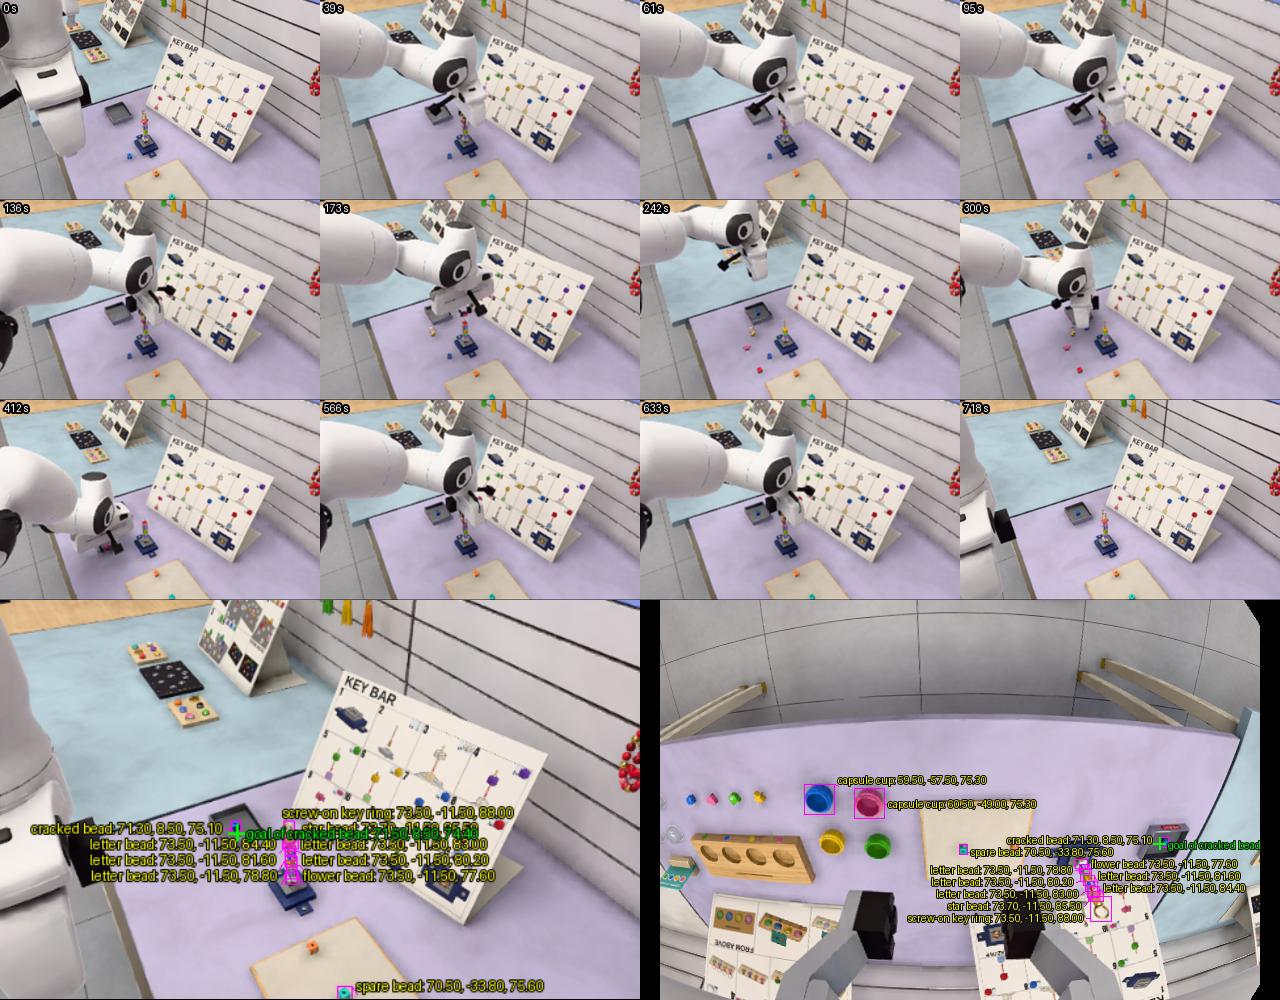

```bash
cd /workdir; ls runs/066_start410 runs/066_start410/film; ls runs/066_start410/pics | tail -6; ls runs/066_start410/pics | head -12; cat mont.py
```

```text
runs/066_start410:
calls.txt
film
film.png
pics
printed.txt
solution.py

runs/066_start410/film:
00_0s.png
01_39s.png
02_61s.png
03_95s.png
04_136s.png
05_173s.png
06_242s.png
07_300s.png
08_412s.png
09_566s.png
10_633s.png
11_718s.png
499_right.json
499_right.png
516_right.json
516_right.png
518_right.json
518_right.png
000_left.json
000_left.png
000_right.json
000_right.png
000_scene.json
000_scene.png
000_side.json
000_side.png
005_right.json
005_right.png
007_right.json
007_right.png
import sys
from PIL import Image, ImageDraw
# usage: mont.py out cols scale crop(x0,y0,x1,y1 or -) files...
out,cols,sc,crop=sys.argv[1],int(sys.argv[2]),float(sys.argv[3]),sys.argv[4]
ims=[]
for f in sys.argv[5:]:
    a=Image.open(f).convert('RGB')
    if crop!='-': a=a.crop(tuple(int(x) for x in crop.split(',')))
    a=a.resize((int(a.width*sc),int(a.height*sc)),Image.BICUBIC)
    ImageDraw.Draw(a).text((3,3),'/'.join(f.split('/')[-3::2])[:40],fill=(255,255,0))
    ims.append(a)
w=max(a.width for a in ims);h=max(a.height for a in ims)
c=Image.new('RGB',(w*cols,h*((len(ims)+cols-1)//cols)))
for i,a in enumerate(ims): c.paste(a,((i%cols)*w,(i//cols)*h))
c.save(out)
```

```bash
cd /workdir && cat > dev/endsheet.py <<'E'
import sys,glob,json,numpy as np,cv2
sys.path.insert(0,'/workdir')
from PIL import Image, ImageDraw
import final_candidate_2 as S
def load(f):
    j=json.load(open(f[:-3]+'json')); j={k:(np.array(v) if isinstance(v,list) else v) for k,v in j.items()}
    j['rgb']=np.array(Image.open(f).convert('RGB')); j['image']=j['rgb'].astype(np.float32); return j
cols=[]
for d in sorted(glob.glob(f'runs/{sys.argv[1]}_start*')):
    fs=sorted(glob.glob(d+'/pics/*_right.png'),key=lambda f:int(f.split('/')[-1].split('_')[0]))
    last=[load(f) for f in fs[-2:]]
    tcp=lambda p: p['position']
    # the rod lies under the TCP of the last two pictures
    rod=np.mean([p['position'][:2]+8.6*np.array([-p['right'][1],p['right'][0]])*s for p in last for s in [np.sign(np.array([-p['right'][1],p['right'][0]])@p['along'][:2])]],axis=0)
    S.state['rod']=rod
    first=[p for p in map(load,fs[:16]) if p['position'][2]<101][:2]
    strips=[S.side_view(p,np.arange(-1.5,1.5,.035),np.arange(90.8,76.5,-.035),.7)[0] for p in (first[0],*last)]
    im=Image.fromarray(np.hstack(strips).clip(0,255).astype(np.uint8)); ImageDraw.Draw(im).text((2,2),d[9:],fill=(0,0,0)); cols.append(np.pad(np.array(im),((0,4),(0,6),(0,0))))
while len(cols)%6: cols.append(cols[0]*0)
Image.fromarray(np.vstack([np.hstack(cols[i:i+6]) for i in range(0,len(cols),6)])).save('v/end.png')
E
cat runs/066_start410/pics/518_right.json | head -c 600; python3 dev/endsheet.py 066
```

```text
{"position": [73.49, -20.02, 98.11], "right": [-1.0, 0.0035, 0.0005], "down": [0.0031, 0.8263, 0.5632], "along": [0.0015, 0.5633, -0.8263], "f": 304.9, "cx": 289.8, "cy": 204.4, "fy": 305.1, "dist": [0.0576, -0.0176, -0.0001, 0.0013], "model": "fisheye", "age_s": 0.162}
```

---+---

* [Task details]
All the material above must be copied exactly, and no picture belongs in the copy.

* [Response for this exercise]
```bash
cd /workdir; ls runs/066_start410 runs/066_start410/film; ls runs/066_start410/pics | tail -6; ls runs/066_start410/pics | head -12; cat mont.py
```

```text
runs/066_start410:
calls.txt
film
film.png
pics
printed.txt
solution.py

runs/066_start410/film:
00_0s.png
01_39s.png
02_61s.png
03_95s.png
04_136s.png
05_173s.png
06_242s.png
07_300s.png
08_412s.png
09_566s.png
10_633s.png
11_718s.png
499_right.json
499_right.png
516_right.json
516_right.png
518_right.json
518_right.png
000_left.json
000_left.png
000_right.json
000_right.png
000_scene.json
000_scene.png
000_side.json
000_side.png
005_right.json
005_right.png
007_right.json
007_right.png
import sys
from PIL import Image, ImageDraw
# usage: mont.py out cols scale crop(x0,y0,x1,y1 or -) files...
out,cols,sc,crop=sys.argv[1],int(sys.argv[2]),float(sys.argv[3]),sys.argv[4]
ims=[]
for f in sys.argv[5:]:
    a=Image.open(f).convert('RGB')
    if crop!='-': a=a.crop(tuple(int(x) for x in crop.split(',')))
    a=a.resize((int(a.width*sc),int(a.height*sc)),Image.BICUBIC)
    ImageDraw.Draw(a).text((3,3),'/'.join(f.split('/')[-3::2])[:40],fill=(255,255,0))
    ims.append(a)
w=max(a.width for a in ims);h=max(a.height for a in ims)
c=Image.new('RGB',(w*cols,h*((len(ims)+cols-1)//cols)))
for i,a in enumerate(ims): c.paste(a,((i%cols)*w,(i//cols)*h))
c.save(out)
```

```bash
cd /workdir && cat > dev/endsheet.py <<'E'
import sys,glob,json,numpy as np,cv2
sys.path.insert(0,'/workdir')
from PIL import Image, ImageDraw
import final_candidate_2 as S
def load(f):
    j=json.load(open(f[:-3]+'json')); j={k:(np.array(v) if isinstance(v,list) else v) for k,v in j.items()}
    j['rgb']=np.array(Image.open(f).convert('RGB')); j['image']=j['rgb'].astype(np.float32); return j
cols=[]
for d in sorted(glob.glob(f'runs/{sys.argv[1]}_start*')):
    fs=sorted(glob.glob(d+'/pics/*_right.png'),key=lambda f:int(f.split('/')[-1].split('_')[0]))
    last=[load(f) for f in fs[-2:]]
    tcp=lambda p: p['position']
    # the rod lies under the TCP of the last two pictures
    rod=np.mean([p['position'][:2]+8.6*np.array([-p['right'][1],p['right'][0]])*s for p in last for s in [np.sign(np.array([-p['right'][1],p['right'][0]])@p['along'][:2])]],axis=0)
    S.state['rod']=rod
    first=[p for p in map(load,fs[:16]) if p['position'][2]<101][:2]
    strips=[S.side_view(p,np.arange(-1.5,1.5,.035),np.arange(90.8,76.5,-.035),.7)[0] for p in (first[0],*last)]
    im=Image.fromarray(np.hstack(strips).clip(0,255).astype(np.uint8)); ImageDraw.Draw(im).text((2,2),d[9:],fill=(0,0,0)); cols.append(np.pad(np.array(im),((0,4),(0,6),(0,0))))
while len(cols)%6: cols.append(cols[0]*0)
Image.fromarray(np.vstack([np.hstack(cols[i:i+6]) for i in range(0,len(cols),6)])).save('v/end.png')
E
cat runs/066_start410/pics/518_right.json | head -c 600; python3 dev/endsheet.py 066
```

```text
{"position": [73.49, -20.02, 98.11], "right": [-1.0, 0.0035, 0.0005], "down": [0.0031, 0.8263, 0.5632], "along": [0.0015, 0.5633, -0.8263], "f": 304.9, "cx": 289.8, "cy": 204.4, "fy": 305.1, "dist": [0.0576, -0.0176, -0.0001, 0.0013], "model": "fisheye", "age_s": 0.162}
```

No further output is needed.